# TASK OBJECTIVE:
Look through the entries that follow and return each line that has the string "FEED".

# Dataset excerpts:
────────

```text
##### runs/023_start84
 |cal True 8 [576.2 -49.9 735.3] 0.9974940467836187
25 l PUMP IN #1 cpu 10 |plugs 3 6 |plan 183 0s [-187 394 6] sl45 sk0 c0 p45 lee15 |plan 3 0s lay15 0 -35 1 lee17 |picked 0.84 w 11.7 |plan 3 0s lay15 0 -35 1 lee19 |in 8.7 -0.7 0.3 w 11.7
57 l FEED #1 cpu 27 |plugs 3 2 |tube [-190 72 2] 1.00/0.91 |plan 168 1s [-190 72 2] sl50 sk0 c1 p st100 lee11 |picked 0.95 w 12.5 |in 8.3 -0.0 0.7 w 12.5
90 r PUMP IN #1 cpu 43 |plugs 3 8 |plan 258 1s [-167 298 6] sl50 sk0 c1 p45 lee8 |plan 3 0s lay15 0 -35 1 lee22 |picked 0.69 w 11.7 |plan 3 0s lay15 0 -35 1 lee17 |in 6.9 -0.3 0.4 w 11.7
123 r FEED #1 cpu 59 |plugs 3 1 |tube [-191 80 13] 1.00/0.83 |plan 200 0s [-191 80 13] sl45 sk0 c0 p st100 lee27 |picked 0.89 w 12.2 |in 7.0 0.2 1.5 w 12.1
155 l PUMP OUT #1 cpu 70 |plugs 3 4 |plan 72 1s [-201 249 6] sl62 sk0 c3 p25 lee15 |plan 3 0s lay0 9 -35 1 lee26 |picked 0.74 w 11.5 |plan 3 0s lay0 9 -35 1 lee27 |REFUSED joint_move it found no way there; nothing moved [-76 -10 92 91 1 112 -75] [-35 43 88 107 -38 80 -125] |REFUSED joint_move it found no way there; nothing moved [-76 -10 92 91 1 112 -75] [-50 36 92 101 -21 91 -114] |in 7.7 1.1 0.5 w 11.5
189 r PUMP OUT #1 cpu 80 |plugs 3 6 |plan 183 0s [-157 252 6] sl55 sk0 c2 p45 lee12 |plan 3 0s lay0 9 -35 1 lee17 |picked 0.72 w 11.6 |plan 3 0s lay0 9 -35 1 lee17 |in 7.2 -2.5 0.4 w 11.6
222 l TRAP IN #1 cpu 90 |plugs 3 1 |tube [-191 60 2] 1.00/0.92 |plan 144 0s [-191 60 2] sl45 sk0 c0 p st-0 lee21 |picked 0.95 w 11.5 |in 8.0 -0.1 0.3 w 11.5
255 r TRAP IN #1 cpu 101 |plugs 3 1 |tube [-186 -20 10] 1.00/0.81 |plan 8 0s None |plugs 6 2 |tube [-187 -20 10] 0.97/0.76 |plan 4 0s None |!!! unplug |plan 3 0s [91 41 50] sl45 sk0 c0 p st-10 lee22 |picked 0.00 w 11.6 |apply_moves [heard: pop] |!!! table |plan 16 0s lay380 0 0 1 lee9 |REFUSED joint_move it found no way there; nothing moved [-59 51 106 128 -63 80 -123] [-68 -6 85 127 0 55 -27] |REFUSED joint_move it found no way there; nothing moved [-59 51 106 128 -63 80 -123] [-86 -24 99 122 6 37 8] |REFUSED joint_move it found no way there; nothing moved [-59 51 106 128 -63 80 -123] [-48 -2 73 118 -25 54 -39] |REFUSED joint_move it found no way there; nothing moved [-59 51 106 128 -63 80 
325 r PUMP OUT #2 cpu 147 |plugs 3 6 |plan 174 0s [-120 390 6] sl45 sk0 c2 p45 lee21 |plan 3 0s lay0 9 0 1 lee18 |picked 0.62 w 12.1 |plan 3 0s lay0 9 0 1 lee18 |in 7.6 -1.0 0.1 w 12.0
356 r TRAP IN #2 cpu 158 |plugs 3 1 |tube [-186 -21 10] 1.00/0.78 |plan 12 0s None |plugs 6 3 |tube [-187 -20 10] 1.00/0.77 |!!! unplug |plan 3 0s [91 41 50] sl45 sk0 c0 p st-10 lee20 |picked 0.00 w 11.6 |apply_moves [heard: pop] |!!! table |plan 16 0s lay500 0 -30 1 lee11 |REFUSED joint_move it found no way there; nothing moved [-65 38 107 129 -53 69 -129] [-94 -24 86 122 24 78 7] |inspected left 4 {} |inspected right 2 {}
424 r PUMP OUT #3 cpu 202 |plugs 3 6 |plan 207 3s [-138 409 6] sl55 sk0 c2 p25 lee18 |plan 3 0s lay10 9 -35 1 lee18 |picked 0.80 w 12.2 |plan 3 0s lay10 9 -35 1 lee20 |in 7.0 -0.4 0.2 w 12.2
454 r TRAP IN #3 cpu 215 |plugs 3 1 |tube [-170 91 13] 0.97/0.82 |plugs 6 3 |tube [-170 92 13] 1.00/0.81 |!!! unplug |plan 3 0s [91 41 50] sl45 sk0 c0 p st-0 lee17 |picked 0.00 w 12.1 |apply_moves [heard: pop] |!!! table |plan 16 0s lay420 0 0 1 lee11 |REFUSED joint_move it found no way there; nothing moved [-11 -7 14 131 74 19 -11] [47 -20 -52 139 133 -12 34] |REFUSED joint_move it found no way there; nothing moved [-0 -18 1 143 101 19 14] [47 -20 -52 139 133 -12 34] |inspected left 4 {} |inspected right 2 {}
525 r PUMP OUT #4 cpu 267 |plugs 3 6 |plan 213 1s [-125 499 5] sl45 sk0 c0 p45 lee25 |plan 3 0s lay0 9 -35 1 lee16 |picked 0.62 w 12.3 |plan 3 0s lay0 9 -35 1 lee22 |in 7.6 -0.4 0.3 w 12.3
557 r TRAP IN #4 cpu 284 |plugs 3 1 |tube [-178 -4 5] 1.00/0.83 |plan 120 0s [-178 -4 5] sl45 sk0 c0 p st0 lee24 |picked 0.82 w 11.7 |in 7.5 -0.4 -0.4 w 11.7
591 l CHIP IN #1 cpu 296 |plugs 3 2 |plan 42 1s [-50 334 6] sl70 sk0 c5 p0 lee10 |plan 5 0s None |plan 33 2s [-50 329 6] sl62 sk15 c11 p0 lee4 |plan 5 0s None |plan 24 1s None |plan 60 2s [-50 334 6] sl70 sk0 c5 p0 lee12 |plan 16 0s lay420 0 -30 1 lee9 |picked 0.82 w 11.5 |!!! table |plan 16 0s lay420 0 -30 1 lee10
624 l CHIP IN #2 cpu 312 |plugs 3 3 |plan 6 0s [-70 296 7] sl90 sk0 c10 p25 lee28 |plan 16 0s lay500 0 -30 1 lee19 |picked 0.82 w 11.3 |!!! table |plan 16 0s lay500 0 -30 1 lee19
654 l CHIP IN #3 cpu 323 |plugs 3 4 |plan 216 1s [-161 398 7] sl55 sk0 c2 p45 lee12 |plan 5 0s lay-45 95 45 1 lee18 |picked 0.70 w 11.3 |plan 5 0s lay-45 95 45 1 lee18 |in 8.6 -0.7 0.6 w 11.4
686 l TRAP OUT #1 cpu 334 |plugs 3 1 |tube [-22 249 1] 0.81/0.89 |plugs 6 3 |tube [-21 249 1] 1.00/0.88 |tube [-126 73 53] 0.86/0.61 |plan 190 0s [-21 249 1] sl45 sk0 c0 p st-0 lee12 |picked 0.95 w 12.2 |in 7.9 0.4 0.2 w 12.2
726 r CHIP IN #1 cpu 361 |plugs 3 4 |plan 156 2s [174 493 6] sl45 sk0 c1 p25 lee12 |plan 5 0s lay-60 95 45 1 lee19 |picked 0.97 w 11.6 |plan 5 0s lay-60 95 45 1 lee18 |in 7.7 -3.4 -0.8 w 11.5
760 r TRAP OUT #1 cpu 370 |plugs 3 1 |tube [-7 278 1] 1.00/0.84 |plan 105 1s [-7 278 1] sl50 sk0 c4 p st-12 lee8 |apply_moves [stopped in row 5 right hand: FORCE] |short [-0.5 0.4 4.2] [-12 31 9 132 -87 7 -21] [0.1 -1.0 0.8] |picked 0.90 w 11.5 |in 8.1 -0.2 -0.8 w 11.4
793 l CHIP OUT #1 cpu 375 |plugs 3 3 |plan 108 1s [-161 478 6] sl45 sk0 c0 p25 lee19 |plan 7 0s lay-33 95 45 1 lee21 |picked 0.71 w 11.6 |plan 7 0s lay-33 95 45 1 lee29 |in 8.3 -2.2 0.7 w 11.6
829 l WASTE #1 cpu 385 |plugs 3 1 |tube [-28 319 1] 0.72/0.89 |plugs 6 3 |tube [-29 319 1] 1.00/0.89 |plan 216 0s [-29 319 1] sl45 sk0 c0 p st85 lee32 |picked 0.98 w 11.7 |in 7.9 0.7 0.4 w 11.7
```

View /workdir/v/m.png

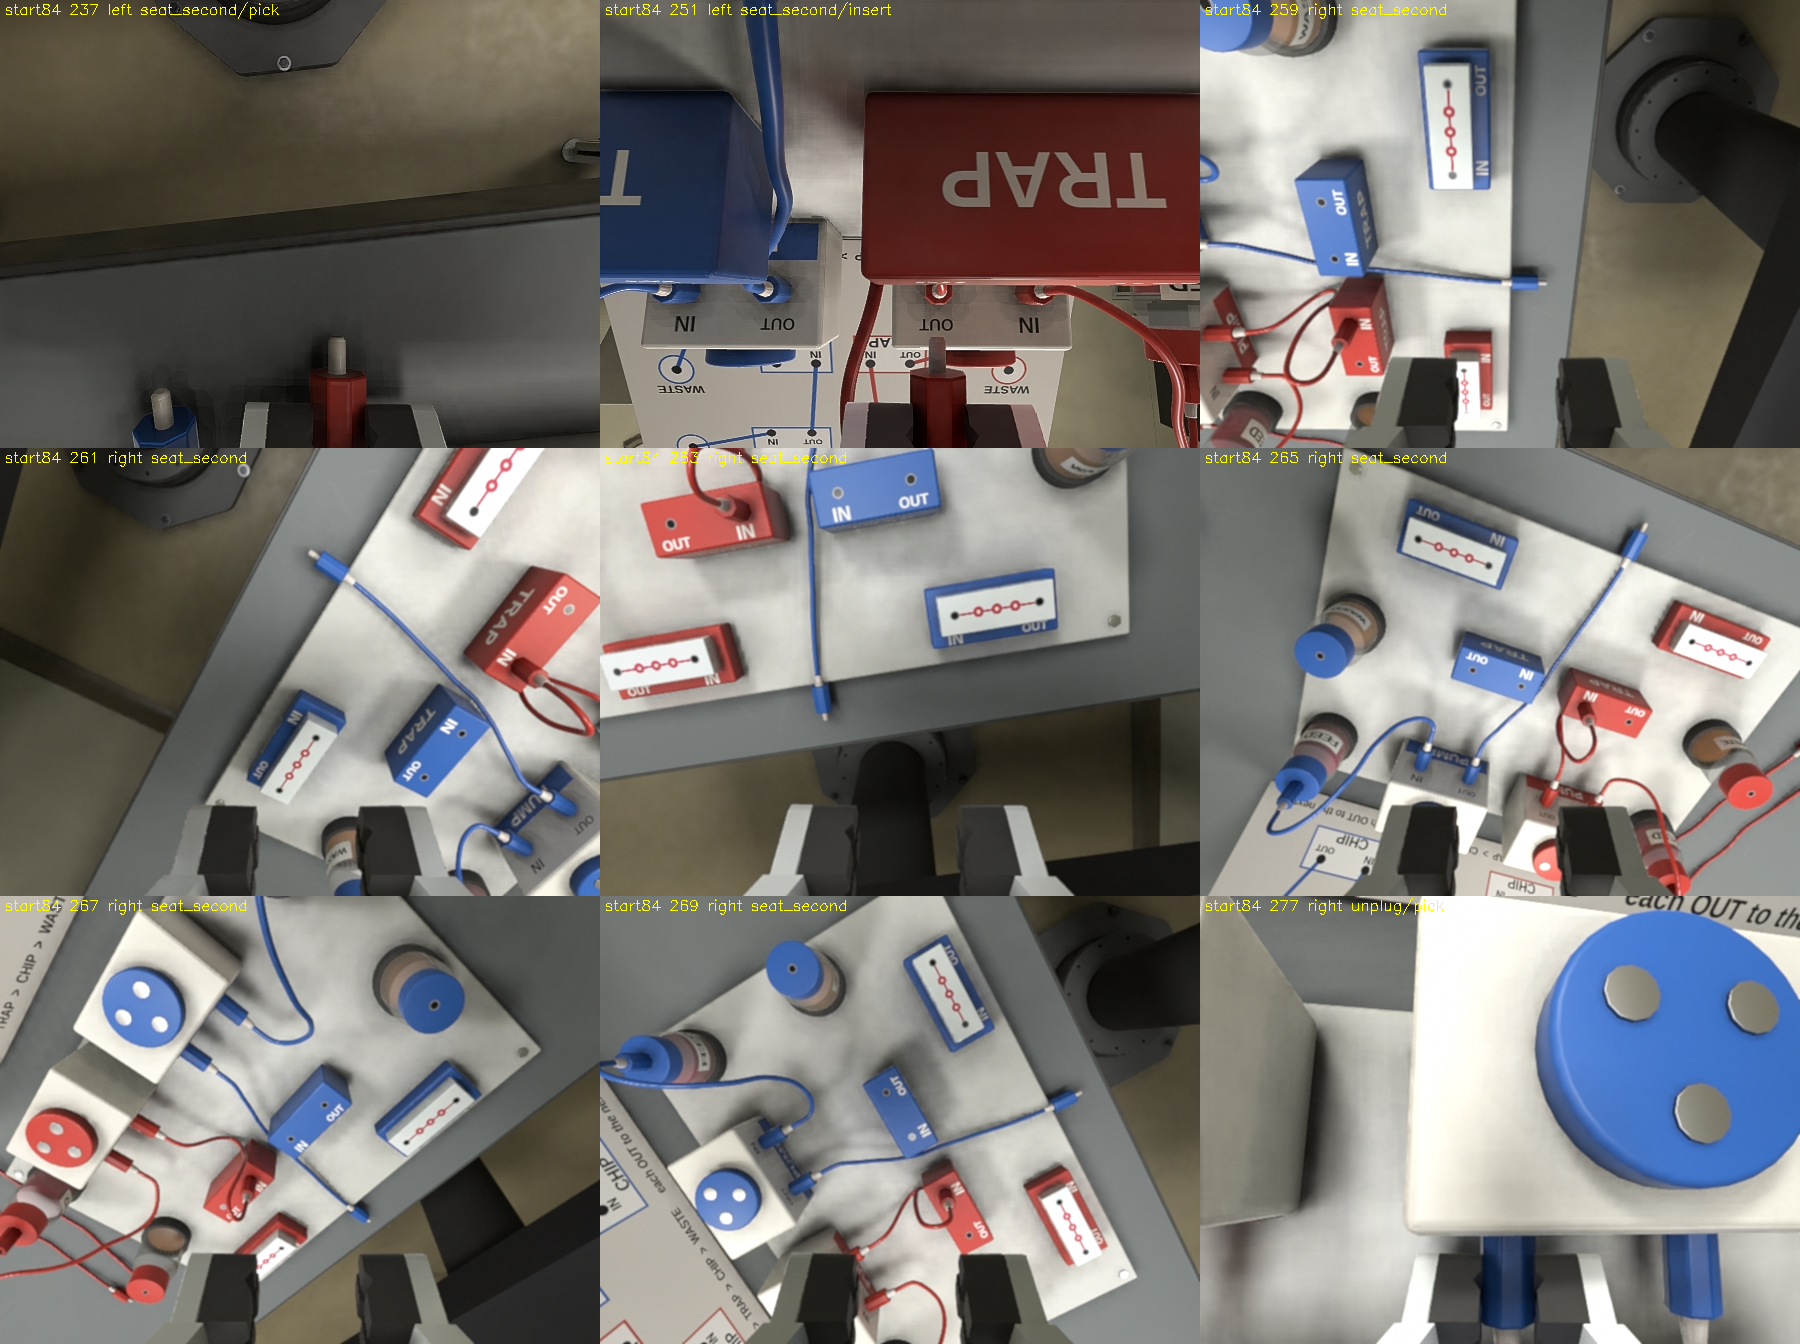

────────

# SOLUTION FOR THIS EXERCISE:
57 l FEED #1 cpu 27 |plugs 3 2 |tube [-190 72 2] 1.00/0.91 |plan 168 1s [-190 72 2] sl50 sk0 c1 p st100 lee11 |picked 0.95 w 12.5 |in 8.3 -0.0 0.7 w 12.5
123 r FEED #1 cpu 59 |plugs 3 1 |tube [-191 80 13] 1.00/0.83 |plan 200 0s [-191 80 13] sl45 sk0 c0 p st100 lee27 |picked 0.89 w 12.2 |in 7.0 0.2 1.5 w 12.1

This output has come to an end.